Comprendo perfectamente la frustración de los baroncitos socialistas y los miembros del Comité Federal que optaron por destituir al gran intransigente. La rigidez, el egoísmo, la implacabilidad son vicios que causan poca simpatía entre los votantes. Pero sí van a galvanizar al único constituyente que cuenta en la actualidad en la estrategia socialista: los de Podemos y sus prójimos. Si quieres los votos de la gente irracional, hay que hacerse eco de su irracionalidad. Así que la locura de Pedro Sánchez no era ningún disparate, sino una especie de astucia trastrocada.

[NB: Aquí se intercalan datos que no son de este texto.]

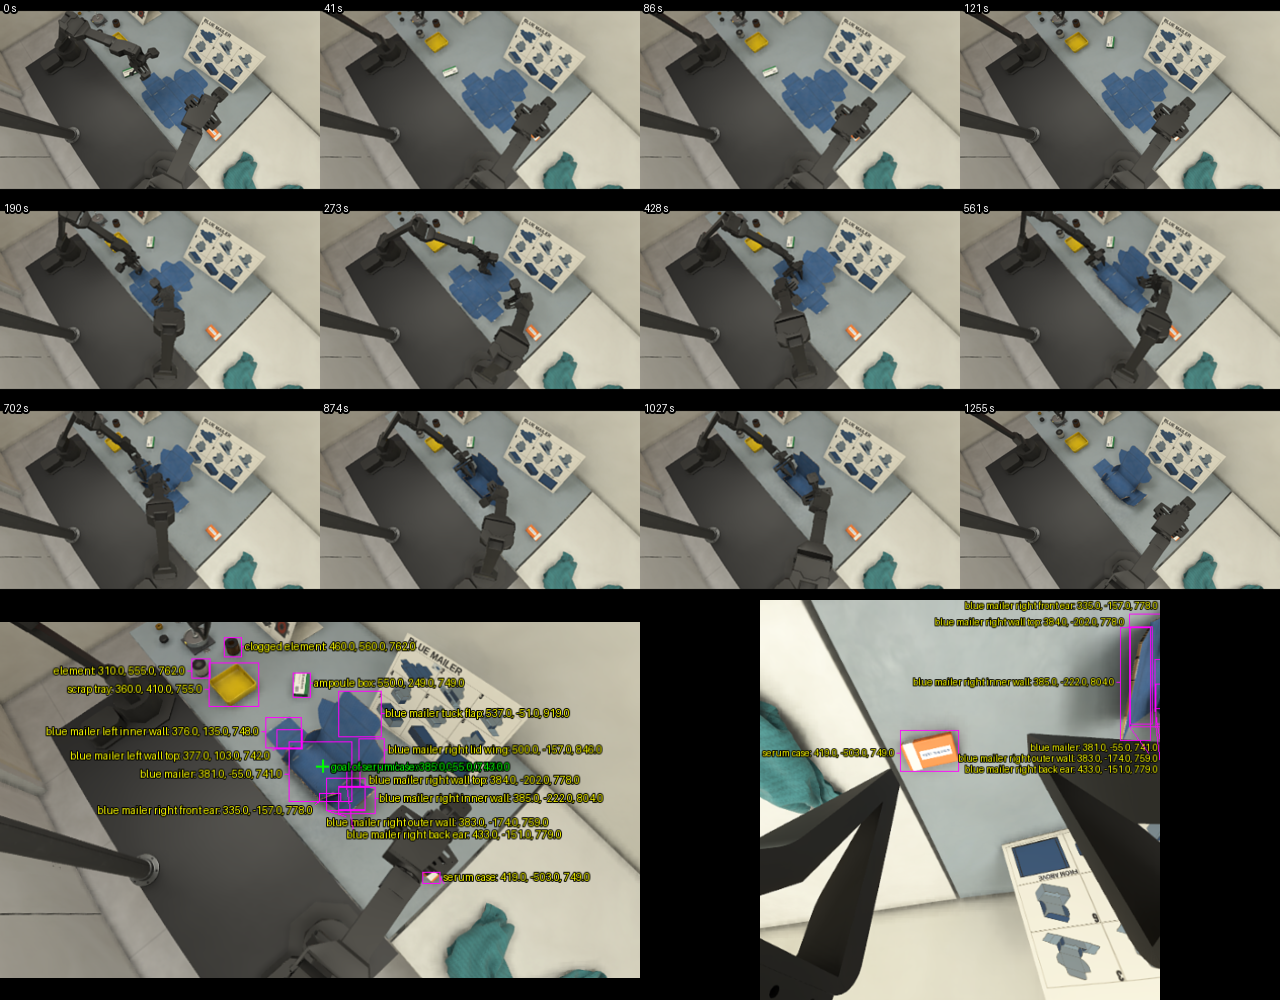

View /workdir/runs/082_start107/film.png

Es cierto que a corto plazo su contrariedad parecía beneficiar al presidente en funciones, que seguiría acumulando votos en unas eventuales nuevas elecciones, que serían convocadas por la irresponsabilidad de la oposición. Pero ni Don Mariano ni su partido son un reto para el socialismo tradicional. Si aumenta el voto popular, el PSOE sobrevive para luchar y ganar batallas futuras. Si aumenta el voto de Podemos, el PSOE se hunde para siempre. El conservadurismo popular y el socialismo del PSOE son gemelos siameses que se nutren simultáneamente. La razón de ser del PSOE es, en cierto sentido, el Partido Popular. Lo necesita. No le interesa destrozarlo ni derribarlo, sino practicar, si puede ser, la política de turno que garantice a toda la élite política su cartilla de ventajas, lo cual supone que ambos partidos sigan proclamándose odio mutuo, mantengan los ritos de rechazo y perpetúen las maniobras concertadas para excluir a nuevos rivales.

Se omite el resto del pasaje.